Poetry: Young Lady Going to Dakar | clivejames.com
[Invisible line of text as temporary way to expand content column justified text width to hit margins on most viewports, simply for improved display stability in the interval between column creation and loading]

Young Lady Going to Dakar

Another annual boat trip from Le Havre
To Bordeaux, but this time different. When Lautrec
Beheld the girl from Cabin 54
On deck reading, he decided to stay on
Until Lisbon at least. Painting had raised
The Paris cabarets, dance-halls and brothels
To angelic levels, but this unclouded creature
Started where all that finished. How not dream –
As she in her deckchair read and he nearby
Sketched for La Passagère du cinquante-quatre:
Promenade en yacht – that she would see his tears
And ask him to come with her to Dakar,
There to return his looks with the same favour,
Even for his legs? (Said Goebbels of his actress:
“She makes me forget my foot.”) The painter's friend
Maurice Gilbert howled down the mad idea
Of Africa.
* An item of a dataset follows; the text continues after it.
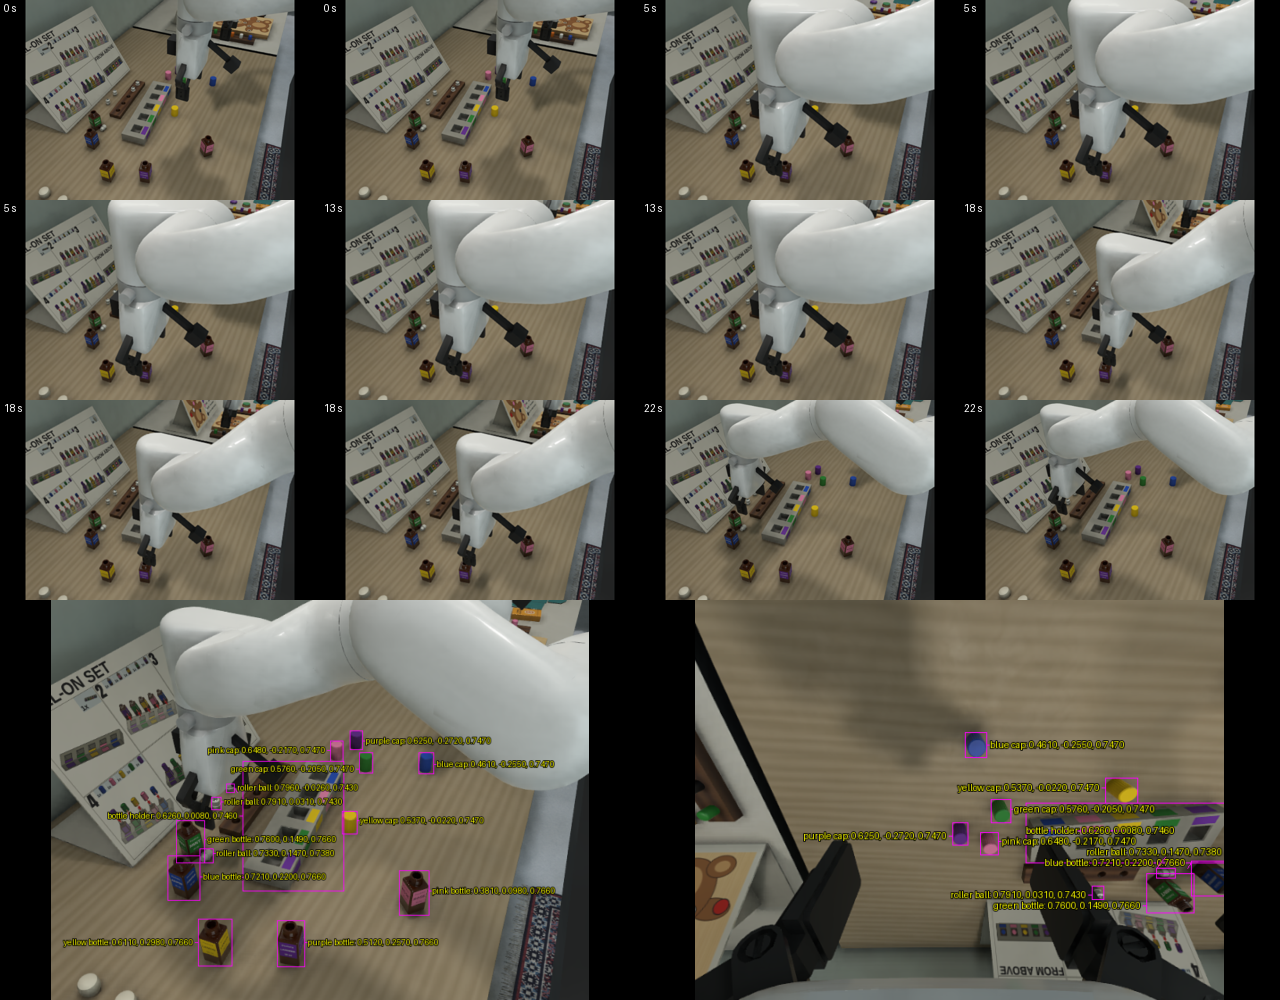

They got off at Lisbon
And returned to Bordeaux overland by way
Of Madrid and Toledo, where, for the first time,
He saw El Greco. Dry-eyed, he took on
More strength, as if more strength were what he needed,
And not what he would instantly have traded
For just one glance from her untouched by pity:
Not even playful. Casual would have done.
The naked flame behind that cabin door!
Perish the thought. Paint her and finish her,
Drowned like the Holy Name in molten gold.